Finalement, après avoir été battu pendant 20 minutes, il signe un document qu’il ne comprend pas, avait-t-il raconté à l’époque sur le site de la FIFpro, photos de son corps meurtri à l’appui. On y voit également des images d’Ilias Kotsios, un footballeur grec qui fond en larmes en pleine de conférence de presse après avoir reçu pendant des mois des menaces venant de supporters de son ancien club, l’OFI Crète. « C’était une guerre contre moi, ma famille et mes enfants », témoigne-t-il.

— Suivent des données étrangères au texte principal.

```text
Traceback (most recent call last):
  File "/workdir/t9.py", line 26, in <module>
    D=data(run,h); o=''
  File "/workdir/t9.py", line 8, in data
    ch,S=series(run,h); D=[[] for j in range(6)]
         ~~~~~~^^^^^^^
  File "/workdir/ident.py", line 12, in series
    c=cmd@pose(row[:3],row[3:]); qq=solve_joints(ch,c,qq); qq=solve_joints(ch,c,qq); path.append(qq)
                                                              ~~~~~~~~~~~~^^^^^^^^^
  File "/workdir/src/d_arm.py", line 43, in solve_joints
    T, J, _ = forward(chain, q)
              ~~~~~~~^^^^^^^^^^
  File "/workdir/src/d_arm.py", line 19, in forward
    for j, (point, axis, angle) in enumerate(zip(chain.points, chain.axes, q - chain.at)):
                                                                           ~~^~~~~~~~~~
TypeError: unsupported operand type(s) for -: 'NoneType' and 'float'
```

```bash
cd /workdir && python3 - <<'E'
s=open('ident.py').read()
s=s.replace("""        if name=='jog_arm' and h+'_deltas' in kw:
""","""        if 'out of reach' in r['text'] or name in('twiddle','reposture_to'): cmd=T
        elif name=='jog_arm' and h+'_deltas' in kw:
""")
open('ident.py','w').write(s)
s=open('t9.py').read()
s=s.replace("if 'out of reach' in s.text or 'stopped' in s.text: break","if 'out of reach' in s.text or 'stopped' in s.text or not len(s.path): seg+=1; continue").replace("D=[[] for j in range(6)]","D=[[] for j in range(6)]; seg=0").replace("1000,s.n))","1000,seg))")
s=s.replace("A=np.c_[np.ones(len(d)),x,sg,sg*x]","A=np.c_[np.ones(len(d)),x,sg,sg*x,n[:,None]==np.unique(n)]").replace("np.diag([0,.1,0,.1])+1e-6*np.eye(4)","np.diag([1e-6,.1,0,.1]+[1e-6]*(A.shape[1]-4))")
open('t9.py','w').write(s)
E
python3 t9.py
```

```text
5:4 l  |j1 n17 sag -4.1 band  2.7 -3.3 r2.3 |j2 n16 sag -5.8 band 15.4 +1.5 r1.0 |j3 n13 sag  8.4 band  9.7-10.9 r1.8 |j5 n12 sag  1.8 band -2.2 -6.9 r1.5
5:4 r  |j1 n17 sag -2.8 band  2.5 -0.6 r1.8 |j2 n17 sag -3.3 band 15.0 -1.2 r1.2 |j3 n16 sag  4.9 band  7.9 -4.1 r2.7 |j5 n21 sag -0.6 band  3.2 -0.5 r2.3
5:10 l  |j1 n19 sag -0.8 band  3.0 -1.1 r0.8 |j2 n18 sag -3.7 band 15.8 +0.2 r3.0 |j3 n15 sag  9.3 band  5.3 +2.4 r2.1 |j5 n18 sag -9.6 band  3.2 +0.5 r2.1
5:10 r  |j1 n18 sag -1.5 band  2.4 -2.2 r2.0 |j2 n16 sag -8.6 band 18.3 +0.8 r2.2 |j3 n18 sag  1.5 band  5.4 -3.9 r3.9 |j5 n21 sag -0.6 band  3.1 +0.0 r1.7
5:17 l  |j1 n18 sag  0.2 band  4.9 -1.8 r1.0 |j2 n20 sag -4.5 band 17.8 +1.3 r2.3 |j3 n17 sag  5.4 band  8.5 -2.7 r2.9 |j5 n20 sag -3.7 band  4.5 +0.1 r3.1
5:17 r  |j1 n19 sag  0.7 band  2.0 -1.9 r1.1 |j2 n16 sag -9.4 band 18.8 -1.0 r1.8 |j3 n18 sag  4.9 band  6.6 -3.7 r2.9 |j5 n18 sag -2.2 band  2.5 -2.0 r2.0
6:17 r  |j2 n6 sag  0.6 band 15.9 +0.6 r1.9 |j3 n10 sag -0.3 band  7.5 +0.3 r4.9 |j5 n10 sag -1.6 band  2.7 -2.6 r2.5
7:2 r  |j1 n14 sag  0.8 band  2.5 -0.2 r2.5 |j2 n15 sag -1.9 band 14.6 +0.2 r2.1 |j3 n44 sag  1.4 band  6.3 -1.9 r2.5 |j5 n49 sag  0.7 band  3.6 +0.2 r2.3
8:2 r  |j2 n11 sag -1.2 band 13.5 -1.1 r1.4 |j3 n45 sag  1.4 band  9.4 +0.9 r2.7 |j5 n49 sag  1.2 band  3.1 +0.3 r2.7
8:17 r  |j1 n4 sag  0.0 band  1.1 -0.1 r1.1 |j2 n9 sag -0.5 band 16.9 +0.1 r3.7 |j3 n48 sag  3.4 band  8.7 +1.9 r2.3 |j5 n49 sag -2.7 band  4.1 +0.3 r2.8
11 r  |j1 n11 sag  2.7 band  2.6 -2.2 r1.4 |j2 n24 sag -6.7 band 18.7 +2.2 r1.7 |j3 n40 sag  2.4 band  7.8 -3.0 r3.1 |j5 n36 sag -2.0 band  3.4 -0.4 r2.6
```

Le livre noir de la FIFpro souligne que, de manière générale, les retards de salaires – très fréquents en Europe de l’Est – sont à l’origine de dérives pouvant déboucher sur de la corruption. « Sur les 3. 357 footballeurs qui ont bien voulu collaborer à notre enquête, 41,4 % ne sont pas payés en temps et en heure », indique la FIFpro. Le syndicat mondial relève que les footballeurs concernés ne « gagnent pas des centaines de milliers d’euros », mais ont des revenus moyens qui ne les rendent « pas indépendants financièrement ».

« Le crime organisé opère de manière exponentielle dans le milieu du sport. (. ) 11,9% de l’ensemble des joueurs ont admis avoir été approchés pour truquer un match », constate la FIFpro. Or, « un joueur qui attend son salaire a plus de chances d’être approché pour manipuler un match. (. ) L’étude montre que le nombre de joueurs contactés augmente à mesure qu’augmente en parallèle la durée du non-paiement des salaires. Pas moins de 55% des joueurs qui ont été approchés n’avaient pas reçu leur salaire à temps », développe le texte.